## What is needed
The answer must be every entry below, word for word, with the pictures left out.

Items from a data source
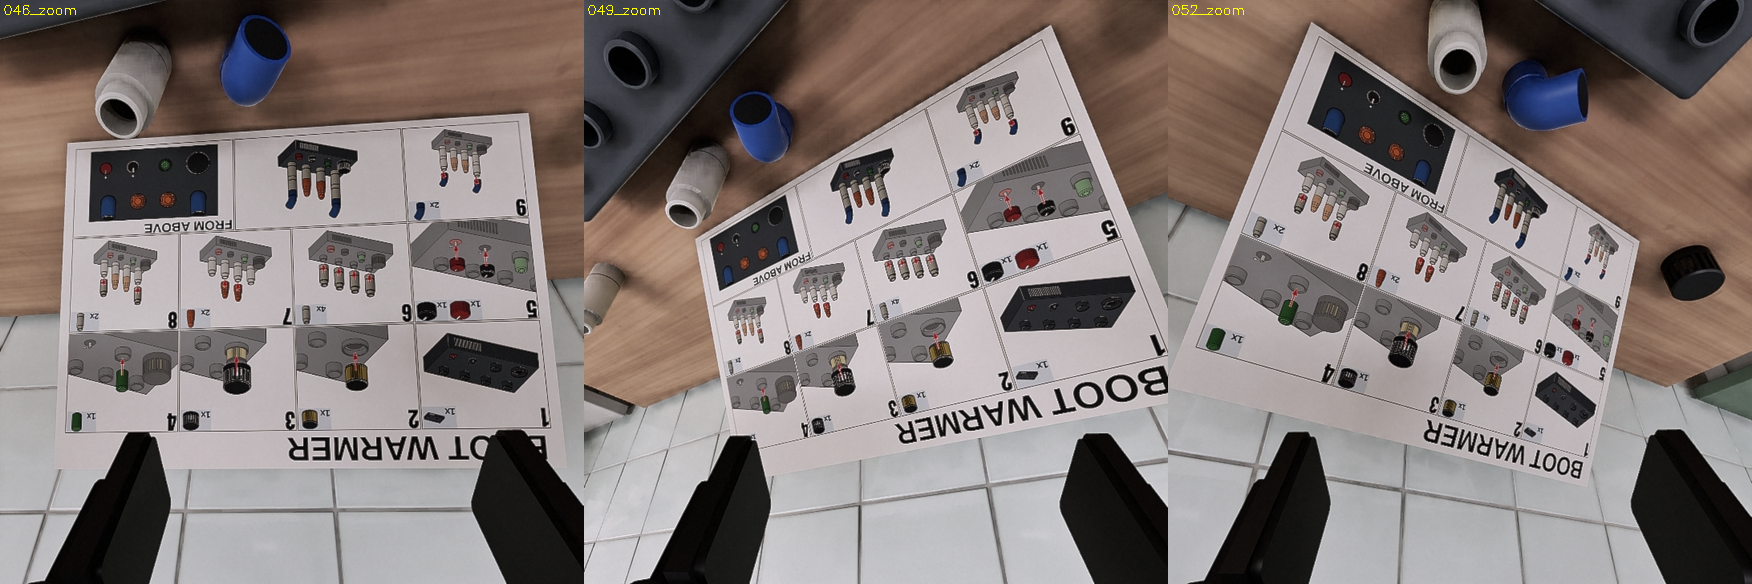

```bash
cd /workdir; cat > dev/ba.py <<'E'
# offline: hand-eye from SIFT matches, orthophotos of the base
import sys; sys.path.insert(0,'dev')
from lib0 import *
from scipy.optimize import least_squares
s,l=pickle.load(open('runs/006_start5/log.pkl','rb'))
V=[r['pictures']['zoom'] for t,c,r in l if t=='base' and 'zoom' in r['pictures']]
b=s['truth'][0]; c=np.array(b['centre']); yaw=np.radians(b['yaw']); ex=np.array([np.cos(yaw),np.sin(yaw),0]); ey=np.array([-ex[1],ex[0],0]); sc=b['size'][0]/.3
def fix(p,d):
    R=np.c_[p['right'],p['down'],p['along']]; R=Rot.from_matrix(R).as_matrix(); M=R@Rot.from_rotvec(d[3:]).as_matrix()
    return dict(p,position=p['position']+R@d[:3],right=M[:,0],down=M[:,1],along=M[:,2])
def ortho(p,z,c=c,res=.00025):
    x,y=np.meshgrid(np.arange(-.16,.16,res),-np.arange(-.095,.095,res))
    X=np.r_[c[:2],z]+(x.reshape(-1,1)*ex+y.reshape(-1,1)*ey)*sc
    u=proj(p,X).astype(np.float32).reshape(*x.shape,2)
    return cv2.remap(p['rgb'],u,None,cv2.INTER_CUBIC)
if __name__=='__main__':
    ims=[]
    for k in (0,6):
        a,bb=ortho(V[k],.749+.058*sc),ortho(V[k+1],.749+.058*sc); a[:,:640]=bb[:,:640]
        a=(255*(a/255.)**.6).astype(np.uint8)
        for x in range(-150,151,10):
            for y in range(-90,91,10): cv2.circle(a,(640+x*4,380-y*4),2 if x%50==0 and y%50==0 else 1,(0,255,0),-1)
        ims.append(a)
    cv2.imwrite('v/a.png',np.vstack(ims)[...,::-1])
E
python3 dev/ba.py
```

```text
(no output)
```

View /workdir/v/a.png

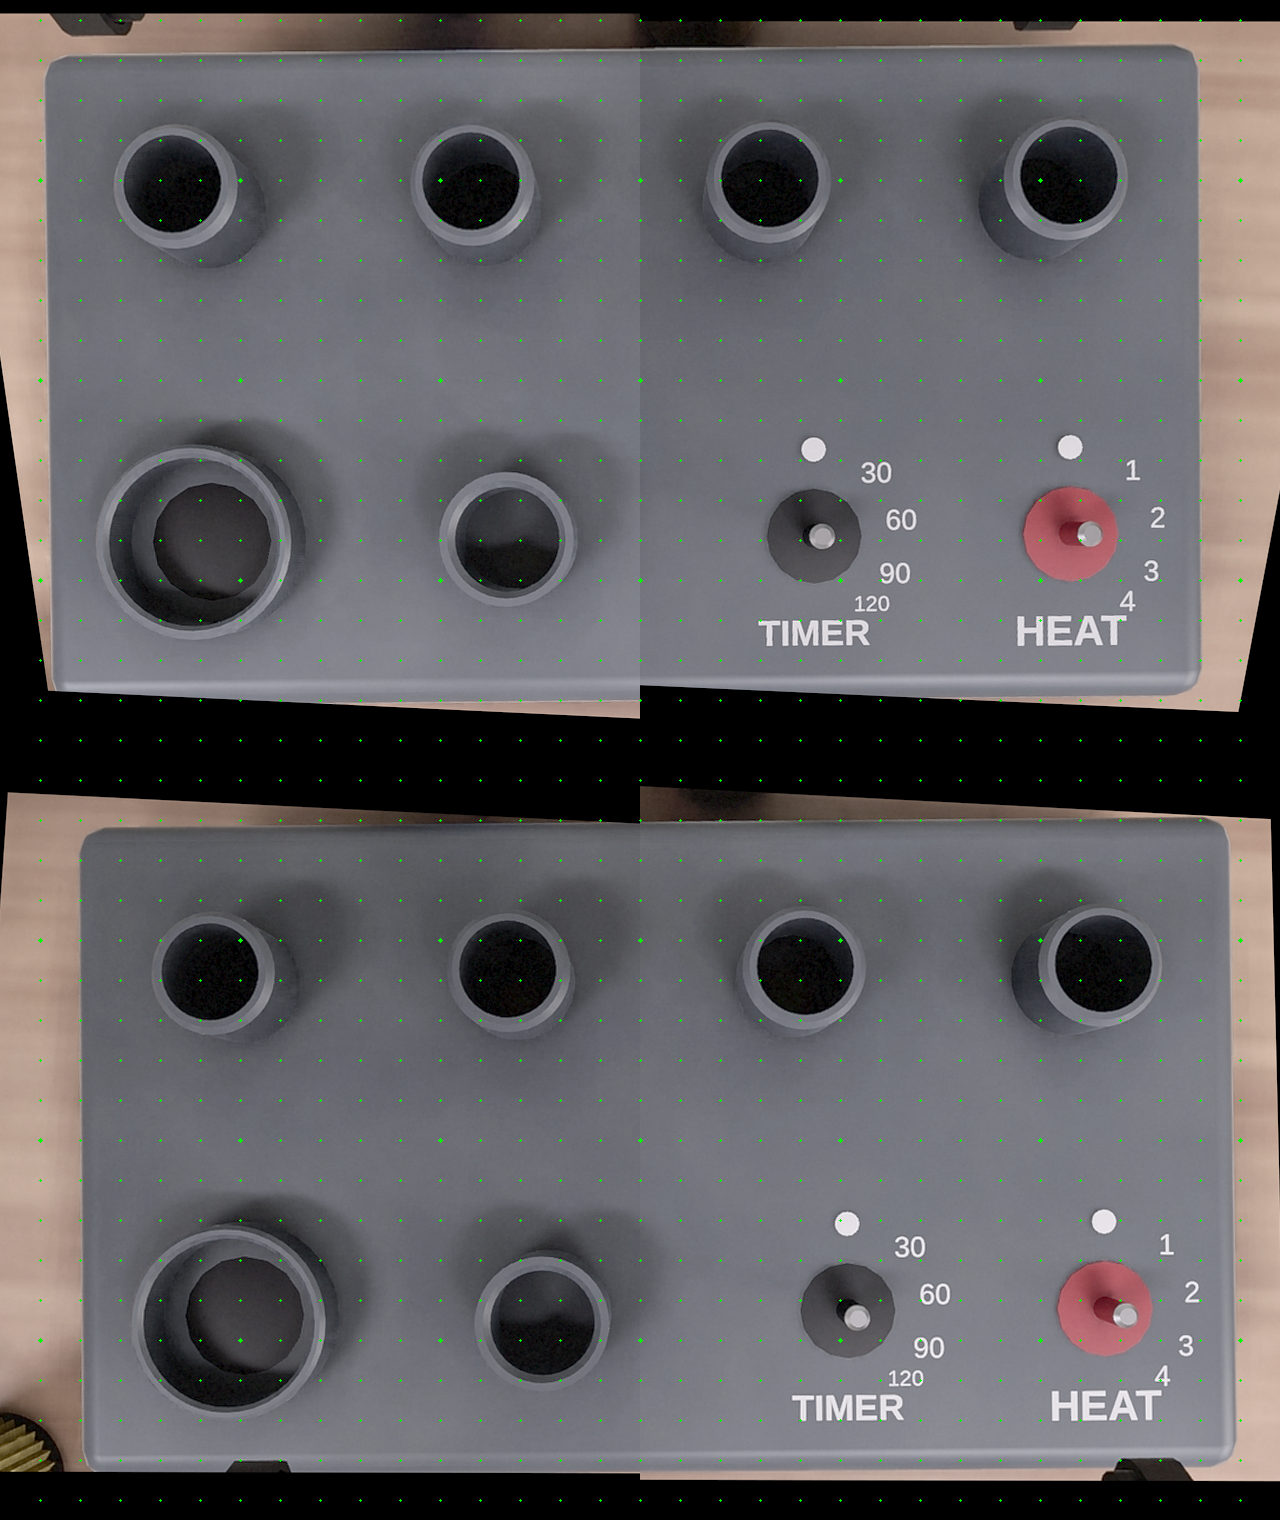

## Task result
```bash
cd /workdir; cat > dev/ba.py <<'E'
# offline: hand-eye from SIFT matches, orthophotos of the base
import sys; sys.path.insert(0,'dev')
from lib0 import *
from scipy.optimize import least_squares
s,l=pickle.load(open('runs/006_start5/log.pkl','rb'))
V=[r['pictures']['zoom'] for t,c,r in l if t=='base' and 'zoom' in r['pictures']]
b=s['truth'][0]; c=np.array(b['centre']); yaw=np.radians(b['yaw']); ex=np.array([np.cos(yaw),np.sin(yaw),0]); ey=np.array([-ex[1],ex[0],0]); sc=b['size'][0]/.3
def fix(p,d):
    R=np.c_[p['right'],p['down'],p['along']]; R=Rot.from_matrix(R).as_matrix(); M=R@Rot.from_rotvec(d[3:]).as_matrix()
    return dict(p,position=p['position']+R@d[:3],right=M[:,0],down=M[:,1],along=M[:,2])
def ortho(p,z,c=c,res=.00025):
    x,y=np.meshgrid(np.arange(-.16,.16,res),-np.arange(-.095,.095,res))
    X=np.r_[c[:2],z]+(x.reshape(-1,1)*ex+y.reshape(-1,1)*ey)*sc
    u=proj(p,X).astype(np.float32).reshape(*x.shape,2)
    return cv2.remap(p['rgb'],u,None,cv2.INTER_CUBIC)
if __name__=='__main__':
    ims=[]
    for k in (0,6):
        a,bb=ortho(V[k],.749+.058*sc),ortho(V[k+1],.749+.058*sc); a[:,:640]=bb[:,:640]
        a=(255*(a/255.)**.6).astype(np.uint8)
        for x in range(-150,151,10):
            for y in range(-90,91,10): cv2.circle(a,(640+x*4,380-y*4),2 if x%50==0 and y%50==0 else 1,(0,255,0),-1)
        ims.append(a)
    cv2.imwrite('v/a.png',np.vstack(ims)[...,::-1])
E
python3 dev/ba.py
```

```text
(no output)
```

View /workdir/v/a.png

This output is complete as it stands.